Под давлением выкриков из толпы великий эмир сдержанно кивнул. Он ведь был поборником истины и верным слугой Закона, а значит, никак не мог отказать даже самому закоренелому преступнику в справедливом суде.
– Итак, во-первых, торжественно и официально заявляю: всё, что было здесь высказано в качестве обвинений моему уважаемому дедушке, - ложь и брехня! Если судить о личности поэта по его стихам, то Пушкин с няней гасил кружками, по-чёрному! Блок ломал коням тяжёлые крестцы, Есенин сосал глазами синь, Маяковский сверлил флейты из позвоночников, а Хлебников вообще пинь-пинь-пинькал зинзивером! Есть ешё Вознесенский, но он такое писал, мне повторить неудобно... Любому филологу ясно, что дедуля писал образно, на философско-отвлечённые темы, без обязательной проекции на себя лично. Кто готов выступить декадентствуюшим оппонентом, прошу сюда вместе с контраргументами!
На до-о-о-лгую минуту повисла гробовая тишина. По-моему, Ходжа Насреддин был одним-единственным человеком, который хоть что-то понял, Ну, по крайней мере, уловил общую суть...
– Возражений всё ещё нет? Отлично. Селим Гарунович ибн Рашидович, если ты тоже не против, то мой дед полностью оправдан! Молчишь? Хорошо, в большинстве культурных стран - это общепринятый знак согласия.

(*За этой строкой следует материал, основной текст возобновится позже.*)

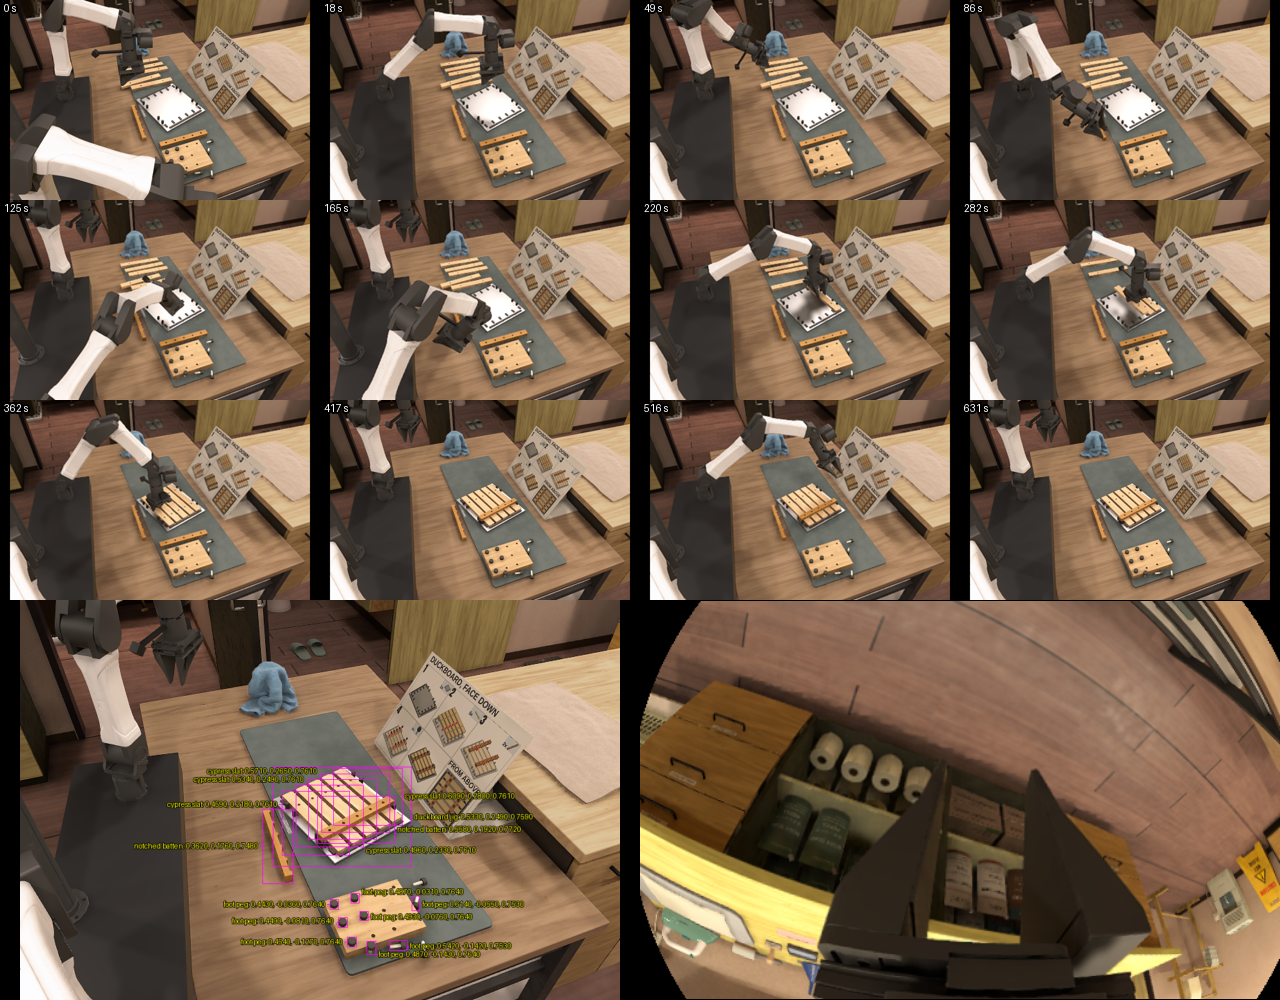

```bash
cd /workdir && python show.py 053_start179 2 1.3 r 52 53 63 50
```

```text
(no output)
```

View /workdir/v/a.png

Теперь переходим к главному. Какие у тебя претензии лично ко мне?
На этот раз эмиру было некуда отступать. Становилось совершенно ясно, что именно здесь и сейчас решается судьба всего правопорядка, на всём Востоке. Если какому-то наглому вору удастся склонить на свою сторону общественное мнение - нравственность погибнет навеки! Порок будет неискореним даже самыми жестокими репрессиями. Если же в споре победит буква Закона, уже никто и никогда не посмеет упрекать великого эмира в злоупотреблении властью, и его имя восславят в веках!